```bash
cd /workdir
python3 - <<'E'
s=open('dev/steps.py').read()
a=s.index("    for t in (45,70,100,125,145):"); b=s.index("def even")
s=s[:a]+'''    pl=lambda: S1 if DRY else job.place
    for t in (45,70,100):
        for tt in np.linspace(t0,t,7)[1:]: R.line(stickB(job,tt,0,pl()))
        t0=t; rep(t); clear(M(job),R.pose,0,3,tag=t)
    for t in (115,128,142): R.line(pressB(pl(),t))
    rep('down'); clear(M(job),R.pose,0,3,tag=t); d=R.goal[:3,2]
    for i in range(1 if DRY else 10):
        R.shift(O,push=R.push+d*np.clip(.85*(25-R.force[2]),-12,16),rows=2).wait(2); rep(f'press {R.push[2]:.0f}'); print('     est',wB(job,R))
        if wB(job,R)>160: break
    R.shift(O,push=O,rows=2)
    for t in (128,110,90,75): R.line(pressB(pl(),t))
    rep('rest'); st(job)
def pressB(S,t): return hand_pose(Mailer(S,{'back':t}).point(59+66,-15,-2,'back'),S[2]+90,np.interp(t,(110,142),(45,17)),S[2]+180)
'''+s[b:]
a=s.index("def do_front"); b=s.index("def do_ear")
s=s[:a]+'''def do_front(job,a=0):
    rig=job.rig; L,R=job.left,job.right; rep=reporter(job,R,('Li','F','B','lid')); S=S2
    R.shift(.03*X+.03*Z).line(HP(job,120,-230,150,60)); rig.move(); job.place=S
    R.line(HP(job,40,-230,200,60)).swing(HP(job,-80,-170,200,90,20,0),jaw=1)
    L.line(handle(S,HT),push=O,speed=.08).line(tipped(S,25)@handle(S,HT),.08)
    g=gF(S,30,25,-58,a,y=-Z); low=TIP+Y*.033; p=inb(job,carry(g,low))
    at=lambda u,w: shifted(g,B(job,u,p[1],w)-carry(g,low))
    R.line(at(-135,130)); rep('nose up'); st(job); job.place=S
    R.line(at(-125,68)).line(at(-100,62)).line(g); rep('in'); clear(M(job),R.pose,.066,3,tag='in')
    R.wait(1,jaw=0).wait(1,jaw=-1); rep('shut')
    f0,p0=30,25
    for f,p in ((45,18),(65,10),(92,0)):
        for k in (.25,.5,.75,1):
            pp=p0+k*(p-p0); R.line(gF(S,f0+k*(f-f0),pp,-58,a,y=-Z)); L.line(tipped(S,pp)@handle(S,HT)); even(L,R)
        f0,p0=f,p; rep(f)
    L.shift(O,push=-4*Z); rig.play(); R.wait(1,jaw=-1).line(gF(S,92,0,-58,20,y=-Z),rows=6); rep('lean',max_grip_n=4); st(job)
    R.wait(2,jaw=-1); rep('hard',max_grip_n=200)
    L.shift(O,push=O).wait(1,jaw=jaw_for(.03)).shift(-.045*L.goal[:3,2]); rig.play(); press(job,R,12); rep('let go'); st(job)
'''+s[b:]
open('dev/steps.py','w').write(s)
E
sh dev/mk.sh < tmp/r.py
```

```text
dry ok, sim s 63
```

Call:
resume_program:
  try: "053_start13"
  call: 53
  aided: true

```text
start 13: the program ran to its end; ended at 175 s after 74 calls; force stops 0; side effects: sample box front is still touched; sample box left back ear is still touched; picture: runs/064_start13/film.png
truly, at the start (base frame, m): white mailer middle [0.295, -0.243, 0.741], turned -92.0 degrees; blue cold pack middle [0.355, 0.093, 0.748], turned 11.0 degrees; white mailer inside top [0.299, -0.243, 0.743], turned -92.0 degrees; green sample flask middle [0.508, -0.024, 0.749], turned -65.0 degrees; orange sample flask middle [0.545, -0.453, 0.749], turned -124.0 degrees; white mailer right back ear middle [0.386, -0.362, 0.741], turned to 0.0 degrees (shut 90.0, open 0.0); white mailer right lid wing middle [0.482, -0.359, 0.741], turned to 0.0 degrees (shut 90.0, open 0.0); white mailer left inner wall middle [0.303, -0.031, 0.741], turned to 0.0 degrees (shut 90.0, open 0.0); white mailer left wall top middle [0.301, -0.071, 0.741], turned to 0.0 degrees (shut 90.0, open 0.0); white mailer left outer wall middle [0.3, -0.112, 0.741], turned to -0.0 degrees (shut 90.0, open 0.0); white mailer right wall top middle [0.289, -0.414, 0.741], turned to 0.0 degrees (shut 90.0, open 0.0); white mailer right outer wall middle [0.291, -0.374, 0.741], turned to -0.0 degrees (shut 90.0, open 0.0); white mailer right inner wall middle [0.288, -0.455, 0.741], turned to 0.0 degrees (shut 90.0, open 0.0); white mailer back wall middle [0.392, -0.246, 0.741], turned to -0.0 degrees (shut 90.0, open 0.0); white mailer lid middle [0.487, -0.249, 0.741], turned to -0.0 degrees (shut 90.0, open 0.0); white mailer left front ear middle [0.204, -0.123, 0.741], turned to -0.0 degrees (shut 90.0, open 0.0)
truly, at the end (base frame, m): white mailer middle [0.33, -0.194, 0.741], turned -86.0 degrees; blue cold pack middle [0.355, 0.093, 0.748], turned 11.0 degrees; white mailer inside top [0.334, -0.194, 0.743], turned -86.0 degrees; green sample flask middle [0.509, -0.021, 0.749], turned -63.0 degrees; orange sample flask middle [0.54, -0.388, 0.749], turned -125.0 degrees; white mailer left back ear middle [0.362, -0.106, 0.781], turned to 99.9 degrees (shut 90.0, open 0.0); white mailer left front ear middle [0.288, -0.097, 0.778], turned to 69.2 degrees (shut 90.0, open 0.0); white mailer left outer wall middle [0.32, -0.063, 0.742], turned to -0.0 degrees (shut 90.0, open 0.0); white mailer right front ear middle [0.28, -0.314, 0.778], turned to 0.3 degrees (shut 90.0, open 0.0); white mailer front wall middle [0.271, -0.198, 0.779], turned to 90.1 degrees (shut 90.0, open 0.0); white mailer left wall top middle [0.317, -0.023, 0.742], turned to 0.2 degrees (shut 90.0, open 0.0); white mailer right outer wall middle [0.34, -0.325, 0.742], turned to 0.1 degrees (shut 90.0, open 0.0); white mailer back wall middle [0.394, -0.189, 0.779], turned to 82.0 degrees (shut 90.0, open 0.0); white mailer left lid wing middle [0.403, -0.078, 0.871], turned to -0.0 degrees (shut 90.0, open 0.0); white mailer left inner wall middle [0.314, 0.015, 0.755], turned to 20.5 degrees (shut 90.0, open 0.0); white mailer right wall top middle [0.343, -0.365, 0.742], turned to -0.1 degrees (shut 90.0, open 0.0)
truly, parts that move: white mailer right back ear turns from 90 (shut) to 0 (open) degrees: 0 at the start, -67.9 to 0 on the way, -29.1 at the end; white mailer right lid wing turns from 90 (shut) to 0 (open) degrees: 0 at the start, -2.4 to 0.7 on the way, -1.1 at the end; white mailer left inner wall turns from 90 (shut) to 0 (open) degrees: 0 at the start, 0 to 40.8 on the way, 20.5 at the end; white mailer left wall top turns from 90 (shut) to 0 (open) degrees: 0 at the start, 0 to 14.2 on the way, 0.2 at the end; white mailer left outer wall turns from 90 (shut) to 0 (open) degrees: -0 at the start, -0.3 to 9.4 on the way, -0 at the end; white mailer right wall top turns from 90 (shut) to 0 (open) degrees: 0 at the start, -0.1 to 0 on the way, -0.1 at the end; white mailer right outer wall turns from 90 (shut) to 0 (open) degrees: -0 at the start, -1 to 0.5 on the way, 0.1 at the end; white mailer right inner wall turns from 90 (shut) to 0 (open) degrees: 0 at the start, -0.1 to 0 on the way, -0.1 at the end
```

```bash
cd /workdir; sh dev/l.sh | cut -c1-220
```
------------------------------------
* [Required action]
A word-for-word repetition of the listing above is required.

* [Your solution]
```bash
cd /workdir
python3 - <<'E'
s=open('dev/steps.py').read()
a=s.index("    for t in (45,70,100,125,145):"); b=s.index("def even")
s=s[:a]+'''    pl=lambda: S1 if DRY else job.place
    for t in (45,70,100):
        for tt in np.linspace(t0,t,7)[1:]: R.line(stickB(job,tt,0,pl()))
        t0=t; rep(t); clear(M(job),R.pose,0,3,tag=t)
    for t in (115,128,142): R.line(pressB(pl(),t))
    rep('down'); clear(M(job),R.pose,0,3,tag=t); d=R.goal[:3,2]
    for i in range(1 if DRY else 10):
        R.shift(O,push=R.push+d*np.clip(.85*(25-R.force[2]),-12,16),rows=2).wait(2); rep(f'press {R.push[2]:.0f}'); print('     est',wB(job,R))
        if wB(job,R)>160: break
    R.shift(O,push=O,rows=2)
    for t in (128,110,90,75): R.line(pressB(pl(),t))
    rep('rest'); st(job)
def pressB(S,t): return hand_pose(Mailer(S,{'back':t}).point(59+66,-15,-2,'back'),S[2]+90,np.interp(t,(110,142),(45,17)),S[2]+180)
'''+s[b:]
a=s.index("def do_front"); b=s.index("def do_ear")
s=s[:a]+'''def do_front(job,a=0):
    rig=job.rig; L,R=job.left,job.right; rep=reporter(job,R,('Li','F','B','lid')); S=S2
    R.shift(.03*X+.03*Z).line(HP(job,120,-230,150,60)); rig.move(); job.place=S
    R.line(HP(job,40,-230,200,60)).swing(HP(job,-80,-170,200,90,20,0),jaw=1)
    L.line(handle(S,HT),push=O,speed=.08).line(tipped(S,25)@handle(S,HT),.08)
    g=gF(S,30,25,-58,a,y=-Z); low=TIP+Y*.033; p=inb(job,carry(g,low))
    at=lambda u,w: shifted(g,B(job,u,p[1],w)-carry(g,low))
    R.line(at(-135,130)); rep('nose up'); st(job); job.place=S
    R.line(at(-125,68)).line(at(-100,62)).line(g); rep('in'); clear(M(job),R.pose,.066,3,tag='in')
    R.wait(1,jaw=0).wait(1,jaw=-1); rep('shut')
    f0,p0=30,25
    for f,p in ((45,18),(65,10),(92,0)):
        for k in (.25,.5,.75,1):
            pp=p0+k*(p-p0); R.line(gF(S,f0+k*(f-f0),pp,-58,a,y=-Z)); L.line(tipped(S,pp)@handle(S,HT)); even(L,R)
        f0,p0=f,p; rep(f)
    L.shift(O,push=-4*Z); rig.play(); R.wait(1,jaw=-1).line(gF(S,92,0,-58,20,y=-Z),rows=6); rep('lean',max_grip_n=4); st(job)
    R.wait(2,jaw=-1); rep('hard',max_grip_n=200)
    L.shift(O,push=O).wait(1,jaw=jaw_for(.03)).shift(-.045*L.goal[:3,2]); rig.play(); press(job,R,12); rep('let go'); st(job)
'''+s[b:]
open('dev/steps.py','w').write(s)
E
sh dev/mk.sh < tmp/r.py
```

```text
dry ok, sim s 63
```

Call:
resume_program:
  try: "053_start13"
  call: 53
  aided: true

```text
start 13: the program ran to its end; ended at 175 s after 74 calls; force stops 0; side effects: sample box front is still touched; sample box left back ear is still touched; picture: runs/064_start13/film.png
truly, at the start (base frame, m): white mailer middle [0.295, -0.243, 0.741], turned -92.0 degrees; blue cold pack middle [0.355, 0.093, 0.748], turned 11.0 degrees; white mailer inside top [0.299, -0.243, 0.743], turned -92.0 degrees; green sample flask middle [0.508, -0.024, 0.749], turned -65.0 degrees; orange sample flask middle [0.545, -0.453, 0.749], turned -124.0 degrees; white mailer right back ear middle [0.386, -0.362, 0.741], turned to 0.0 degrees (shut 90.0, open 0.0); white mailer right lid wing middle [0.482, -0.359, 0.741], turned to 0.0 degrees (shut 90.0, open 0.0); white mailer left inner wall middle [0.303, -0.031, 0.741], turned to 0.0 degrees (shut 90.0, open 0.0); white mailer left wall top middle [0.301, -0.071, 0.741], turned to 0.0 degrees (shut 90.0, open 0.0); white mailer left outer wall middle [0.3, -0.112, 0.741], turned to -0.0 degrees (shut 90.0, open 0.0); white mailer right wall top middle [0.289, -0.414, 0.741], turned to 0.0 degrees (shut 90.0, open 0.0); white mailer right outer wall middle [0.291, -0.374, 0.741], turned to -0.0 degrees (shut 90.0, open 0.0); white mailer right inner wall middle [0.288, -0.455, 0.741], turned to 0.0 degrees (shut 90.0, open 0.0); white mailer back wall middle [0.392, -0.246, 0.741], turned to -0.0 degrees (shut 90.0, open 0.0); white mailer lid middle [0.487, -0.249, 0.741], turned to -0.0 degrees (shut 90.0, open 0.0); white mailer left front ear middle [0.204, -0.123, 0.741], turned to -0.0 degrees (shut 90.0, open 0.0)
truly, at the end (base frame, m): white mailer middle [0.33, -0.194, 0.741], turned -86.0 degrees; blue cold pack middle [0.355, 0.093, 0.748], turned 11.0 degrees; white mailer inside top [0.334, -0.194, 0.743], turned -86.0 degrees; green sample flask middle [0.509, -0.021, 0.749], turned -63.0 degrees; orange sample flask middle [0.54, -0.388, 0.749], turned -125.0 degrees; white mailer left back ear middle [0.362, -0.106, 0.781], turned to 99.9 degrees (shut 90.0, open 0.0); white mailer left front ear middle [0.288, -0.097, 0.778], turned to 69.2 degrees (shut 90.0, open 0.0); white mailer left outer wall middle [0.32, -0.063, 0.742], turned to -0.0 degrees (shut 90.0, open 0.0); white mailer right front ear middle [0.28, -0.314, 0.778], turned to 0.3 degrees (shut 90.0, open 0.0); white mailer front wall middle [0.271, -0.198, 0.779], turned to 90.1 degrees (shut 90.0, open 0.0); white mailer left wall top middle [0.317, -0.023, 0.742], turned to 0.2 degrees (shut 90.0, open 0.0); white mailer right outer wall middle [0.34, -0.325, 0.742], turned to 0.1 degrees (shut 90.0, open 0.0); white mailer back wall middle [0.394, -0.189, 0.779], turned to 82.0 degrees (shut 90.0, open 0.0); white mailer left lid wing middle [0.403, -0.078, 0.871], turned to -0.0 degrees (shut 90.0, open 0.0); white mailer left inner wall middle [0.314, 0.015, 0.755], turned to 20.5 degrees (shut 90.0, open 0.0); white mailer right wall top middle [0.343, -0.365, 0.742], turned to -0.1 degrees (shut 90.0, open 0.0)
truly, parts that move: white mailer right back ear turns from 90 (shut) to 0 (open) degrees: 0 at the start, -67.9 to 0 on the way, -29.1 at the end; white mailer right lid wing turns from 90 (shut) to 0 (open) degrees: 0 at the start, -2.4 to 0.7 on the way, -1.1 at the end; white mailer left inner wall turns from 90 (shut) to 0 (open) degrees: 0 at the start, 0 to 40.8 on the way, 20.5 at the end; white mailer left wall top turns from 90 (shut) to 0 (open) degrees: 0 at the start, 0 to 14.2 on the way, 0.2 at the end; white mailer left outer wall turns from 90 (shut) to 0 (open) degrees: -0 at the start, -0.3 to 9.4 on the way, -0 at the end; white mailer right wall top turns from 90 (shut) to 0 (open) degrees: 0 at the start, -0.1 to 0 on the way, -0.1 at the end; white mailer right outer wall turns from 90 (shut) to 0 (open) degrees: -0 at the start, -1 to 0.5 on the way, 0.1 at the end; white mailer right inner wall turns from 90 (shut) to 0 (open) degrees: 0 at the start, -0.1 to 0 on the way, -0.1 at the end
```

```bash
cd /workdir; sh dev/l.sh | cut -c1-220
```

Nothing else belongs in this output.